Series of embargoes against Japan beginning in 1940

The ABCD encirclement (ABCD包囲網, Ēbīshīdī hōimō) was a series of embargoes against the Empire of Japan by foreign nations, including the Americans, the British, the Chinese, and the Dutch. In 1940, in an effort to discourage Japanese militarism, these nations and others stopped selling iron ore, steel, and oil to Japan, denying it the raw materials needed to continue its activities in China and French Indochina. In Japan, the government and nationalists viewed these embargoes as acts of aggression; imported oil made up about 80% of domestic consumption, without which Japan's economy, let alone its military, would grind to a halt. The Japanese media, influenced by military propagandists, began to refer to the embargoes as the "ABCD ("American-British-Chinese-Dutch") encirclement" or "ABCD line".

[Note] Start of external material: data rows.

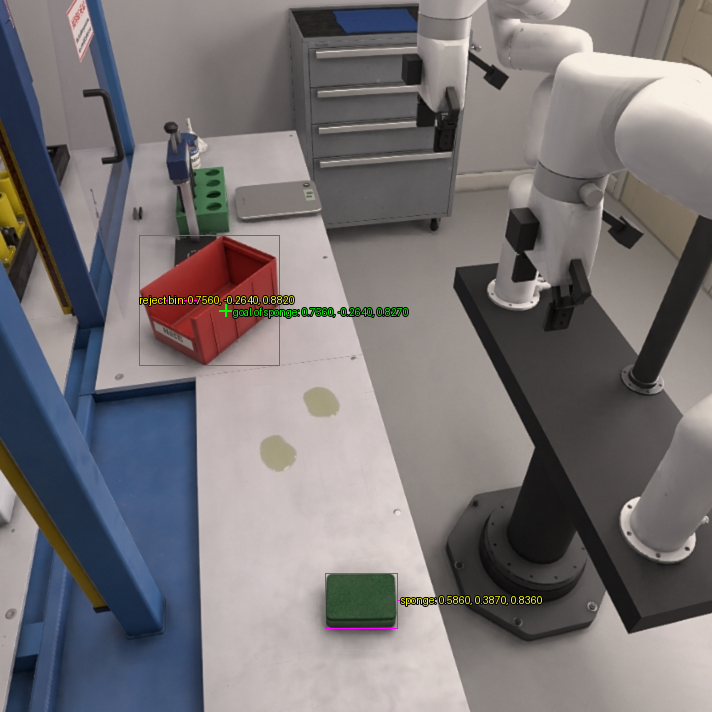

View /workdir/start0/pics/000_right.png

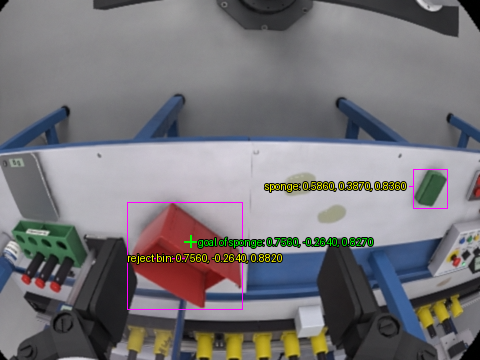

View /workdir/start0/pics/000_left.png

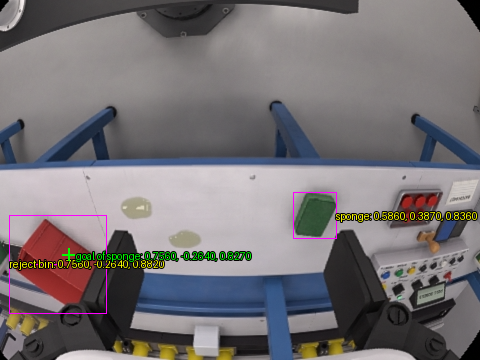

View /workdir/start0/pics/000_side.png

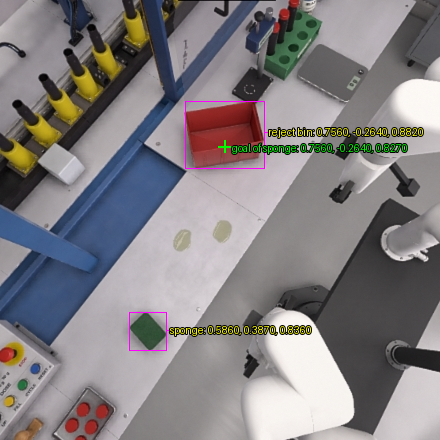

Faced with the possibility of economic collapse and forced withdrawal from its recent conquests, the Japanese Imperial General Headquarters began planning for a war with the Western powers in April 1941. This culminated in the Japanese invasion of Malaya and Thailand, and the bombing of Pearl Harbor in December 1941.

==Name==
The name ABCD Line is of Japanese origin, having been disseminated by the Japanese government in propaganda and textbooks in the late 1930s. It is an example of Japanese propagandists portraying Japan as the protector of Asia, as in the name of the Japanese Empire's colonial holdings, the Greater East Asia Co-Prosperity Sphere. This wartime narrative portrayed Japan fighting against Western colonialists and Chinese communists primarily, overlooking the primacy of resource rich areas of Asia in Japan's annexing of lands. Japanese historian Saburō Ienaga writes that a key aspect of the Greater East Asian Co-Prosperity Sphere as propaganda was "liberating Asians from American and British imperialism".

==Political background==
Japan in the early 1930s pursued an expansionist foreign policy, starting with the Manchurian Incident in 1931 and continuing with further military actions throughout the decade. In 1937, this broke out into full-scale war between Japan and China when the two nations' armies skirmished near the Marco Polo Bridge, eventually leading to a full scale Japanese Army invasion of China. These incidents, especially the Nanking Massacre, were heavily reported in the international media.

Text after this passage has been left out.